The Orwells - Disgraceland

Finally, after a slew of tours and singles, Chicago rock ‘n’ roll upstarts The Orwells have announced their sophomore album and major label debut, Disgraceland (out June 3rd via Canvasback/Atlantic). Lead single “Let It Burn” is more of the same from the boys: writhing chords, power-pop hooks, and the fuck-all attitude of frontman Mario Cuomo. While not as fetching as last year’s breakout single “Other Voices”, it’s still a solid teaser for the new album. –Jon Hadusek

09. The Black Keys – “Fever”

the black keys turn blue

On “Fever”, the chomping first single from The Black Keys’ upcoming Turn Blue (out May 13th via Nonesuch Records), we get all manner of classic rock power moves: glug-glug V6 riffs, Pet Sounds super producer sheen, “96 Tears” organ stabs just dorky enough to work, and more. It all proceeds in a logical order, unfolding without any kind of hook during the final third. Hundreds of garage rock bands can write one deliriously catchy song per album. Auerbach and Carney are the genre’s reigning titans because they can also write with the pointillist’s touch heard here. –Michael Madden

08. ASG – “Comet Drop”

asg Top 10 Songs of the Week (3/28)

ASG’s Blood Drive, which saw the Wilmington band combining stoner sludge with a keen sense of soaring melody, was one of the more under-appreciated metal records of 2013. On “Comet Drop”, a new track courtesy of the Scion A/V singles series, ASG revisits that sound but focuses the arrangement down to a succinct three-and-a-half minutes. It’s structured like a pop song (why don’t more metal bands do this?), and there’s not a single note wasted on pointless guitar theatrics or heavy-for-the-sake-of-heavy pandering. Meaty riffs, catchy chorus, no bullshit: ASG do it right. –Jon Hadusek

07. D’Angelo– “I’m So Glad You’re Mine” (Al Green cover)

d'angelo jazz

D’Angelo is best live, where a lineup of instrumental heavies like bassist Pino Palladino lay down the funkiest extended jams imaginable. The R&B superstar’s live cover of Al Green’s “I’m So Glad You’re Mine” meets those expectations and gives the song a new, sexier depth, similar to his phenomenal rendition of Bill Withers’ “Use Me”. Backup vocals infuse seduction into D’Angelo’s recitation of Green’s lyrics, and the song’s concluding guitar and Rhodes solos give it some sugary coating. More recordings from his 1995 live album, Live at the Jazz Cafe, London, will be re-released on vinyl in the near future. –Sam Willett

06. Odonis Odonis – “Order in the Court”

odonis odonis cover

Toronto’s Odonis Odonis purvey the same noise rock psychopathy as crosstown scene mates METZ. The music is wild, played with no rules and little adherence to commercial viability. But it’s thrilling in its unpredictability, as heard on “Order in the Court”, a cut from their forthcoming LP, Hard Boiled Soft Boiled (out April 15th via Buzz). Guitars aren’t strummed so much as they’re abused and tortured, shrieking ungodly shrieks of feedback while the vocals are shouted with similar raw abandon. The combination is just as affecting as Lee Stringle’s ultra-creepy animated music video for the track, which can be viewed below. –Jon Hadusek

05. Swans – “A Little God in My Hands”

swans cover 2014 Top 10 Songs of the Week (3/28)
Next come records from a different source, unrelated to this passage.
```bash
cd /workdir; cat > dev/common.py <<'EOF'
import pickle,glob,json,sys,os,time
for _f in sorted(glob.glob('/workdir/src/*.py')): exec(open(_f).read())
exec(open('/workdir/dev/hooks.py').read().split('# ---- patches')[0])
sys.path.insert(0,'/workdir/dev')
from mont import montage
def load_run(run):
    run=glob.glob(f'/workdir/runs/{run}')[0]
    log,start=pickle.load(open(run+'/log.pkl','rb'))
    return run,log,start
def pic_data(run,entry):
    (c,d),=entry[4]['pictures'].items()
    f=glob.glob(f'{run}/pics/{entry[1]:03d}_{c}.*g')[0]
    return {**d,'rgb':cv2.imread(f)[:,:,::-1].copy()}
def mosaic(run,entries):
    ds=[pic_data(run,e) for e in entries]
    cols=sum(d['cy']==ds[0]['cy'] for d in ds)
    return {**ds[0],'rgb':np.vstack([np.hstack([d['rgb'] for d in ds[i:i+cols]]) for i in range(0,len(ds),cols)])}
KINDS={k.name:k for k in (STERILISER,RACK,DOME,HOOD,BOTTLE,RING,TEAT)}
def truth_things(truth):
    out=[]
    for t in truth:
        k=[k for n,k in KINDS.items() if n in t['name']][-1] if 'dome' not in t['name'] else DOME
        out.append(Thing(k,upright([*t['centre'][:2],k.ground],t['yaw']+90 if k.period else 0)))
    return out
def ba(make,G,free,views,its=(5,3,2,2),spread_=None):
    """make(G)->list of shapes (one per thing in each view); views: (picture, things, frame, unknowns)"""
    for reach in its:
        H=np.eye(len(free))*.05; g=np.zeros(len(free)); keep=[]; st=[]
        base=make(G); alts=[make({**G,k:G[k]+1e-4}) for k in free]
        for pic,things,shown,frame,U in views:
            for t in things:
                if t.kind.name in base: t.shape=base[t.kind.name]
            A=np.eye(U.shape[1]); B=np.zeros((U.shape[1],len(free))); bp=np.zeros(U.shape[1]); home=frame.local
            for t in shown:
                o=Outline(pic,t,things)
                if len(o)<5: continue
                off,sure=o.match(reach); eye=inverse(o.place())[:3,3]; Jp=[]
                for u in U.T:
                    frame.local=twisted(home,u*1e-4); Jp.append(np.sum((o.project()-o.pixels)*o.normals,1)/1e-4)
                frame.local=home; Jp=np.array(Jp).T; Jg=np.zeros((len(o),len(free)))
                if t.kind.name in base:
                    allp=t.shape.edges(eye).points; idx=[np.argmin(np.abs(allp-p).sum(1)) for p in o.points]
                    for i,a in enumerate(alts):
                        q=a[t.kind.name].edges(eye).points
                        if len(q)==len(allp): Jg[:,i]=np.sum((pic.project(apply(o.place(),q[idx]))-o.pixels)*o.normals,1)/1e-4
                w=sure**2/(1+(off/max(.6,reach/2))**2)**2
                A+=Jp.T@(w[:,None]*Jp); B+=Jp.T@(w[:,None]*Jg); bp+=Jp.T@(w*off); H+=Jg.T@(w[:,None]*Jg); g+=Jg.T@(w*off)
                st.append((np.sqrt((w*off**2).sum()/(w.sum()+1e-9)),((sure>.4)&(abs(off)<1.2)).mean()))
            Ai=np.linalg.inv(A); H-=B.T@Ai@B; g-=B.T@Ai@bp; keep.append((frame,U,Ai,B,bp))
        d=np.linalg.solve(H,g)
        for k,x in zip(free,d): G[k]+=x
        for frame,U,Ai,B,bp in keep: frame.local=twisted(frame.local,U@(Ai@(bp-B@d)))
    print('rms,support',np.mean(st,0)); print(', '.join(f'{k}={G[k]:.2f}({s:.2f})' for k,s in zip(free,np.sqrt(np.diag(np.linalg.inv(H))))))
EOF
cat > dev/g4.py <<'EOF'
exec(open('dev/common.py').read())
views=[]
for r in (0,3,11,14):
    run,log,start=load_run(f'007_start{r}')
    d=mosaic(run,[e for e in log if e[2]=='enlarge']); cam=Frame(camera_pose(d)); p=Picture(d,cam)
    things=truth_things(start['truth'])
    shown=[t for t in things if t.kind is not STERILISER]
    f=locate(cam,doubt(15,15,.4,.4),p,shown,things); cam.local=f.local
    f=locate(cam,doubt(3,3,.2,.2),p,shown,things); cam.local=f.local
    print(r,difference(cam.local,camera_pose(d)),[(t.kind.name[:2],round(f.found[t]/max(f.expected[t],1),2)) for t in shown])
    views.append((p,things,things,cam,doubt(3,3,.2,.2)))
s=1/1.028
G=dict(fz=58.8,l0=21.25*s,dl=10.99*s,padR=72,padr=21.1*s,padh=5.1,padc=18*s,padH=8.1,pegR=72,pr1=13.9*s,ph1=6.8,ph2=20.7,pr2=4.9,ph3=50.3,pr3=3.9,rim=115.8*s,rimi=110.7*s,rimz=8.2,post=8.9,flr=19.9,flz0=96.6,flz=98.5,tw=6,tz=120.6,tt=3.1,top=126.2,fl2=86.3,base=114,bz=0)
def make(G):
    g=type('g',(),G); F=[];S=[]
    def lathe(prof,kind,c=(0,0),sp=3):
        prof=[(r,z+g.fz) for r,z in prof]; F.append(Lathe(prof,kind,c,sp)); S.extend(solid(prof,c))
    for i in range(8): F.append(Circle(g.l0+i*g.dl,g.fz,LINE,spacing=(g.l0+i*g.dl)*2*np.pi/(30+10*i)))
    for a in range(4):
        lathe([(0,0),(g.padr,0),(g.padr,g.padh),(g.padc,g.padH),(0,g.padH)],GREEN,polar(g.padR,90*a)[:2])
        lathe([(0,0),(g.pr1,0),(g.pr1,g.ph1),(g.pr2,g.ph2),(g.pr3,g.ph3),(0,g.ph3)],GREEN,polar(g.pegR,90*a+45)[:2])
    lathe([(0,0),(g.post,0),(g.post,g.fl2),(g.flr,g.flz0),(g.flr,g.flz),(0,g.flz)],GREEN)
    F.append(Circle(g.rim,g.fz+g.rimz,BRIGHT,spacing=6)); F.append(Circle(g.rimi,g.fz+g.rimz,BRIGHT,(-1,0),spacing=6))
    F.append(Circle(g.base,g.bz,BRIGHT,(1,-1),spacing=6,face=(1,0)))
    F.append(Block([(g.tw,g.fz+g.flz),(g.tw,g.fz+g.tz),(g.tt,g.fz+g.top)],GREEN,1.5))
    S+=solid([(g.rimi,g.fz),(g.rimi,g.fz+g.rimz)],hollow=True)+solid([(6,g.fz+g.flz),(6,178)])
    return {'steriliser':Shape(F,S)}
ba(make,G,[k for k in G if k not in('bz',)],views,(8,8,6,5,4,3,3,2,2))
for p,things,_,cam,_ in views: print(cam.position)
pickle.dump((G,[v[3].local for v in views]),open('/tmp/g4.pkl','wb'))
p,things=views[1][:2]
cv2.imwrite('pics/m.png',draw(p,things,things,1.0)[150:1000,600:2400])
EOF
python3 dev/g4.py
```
Taking into account The Seer, Swans’ nightmarish album from 2012, their new single is their most approachable effort in recent memory. “A Little God in My Hands” has groove as opposed to the band’s trademark paralyzing weight. As you drive forward, though, Michael Gira’s lyricism puts you back in your place. Each lyric ends with snarling mockery, especially the repetitive “oh yeah” before a vicious wall of feedback is unleashed. After seven minutes, Gira’s judgments feel like protester’s scripture. It’s an effort to disrupt what’s comfortable and hard to shake off, each subsequent visit surprisingly addicting. Their upcoming LP, To Be Kind, is due May 13th via Young God/Mute Records. –Sam Willett

04. Asaad feat. Ab-Soul – “Alejandro Jodorowsky Flow”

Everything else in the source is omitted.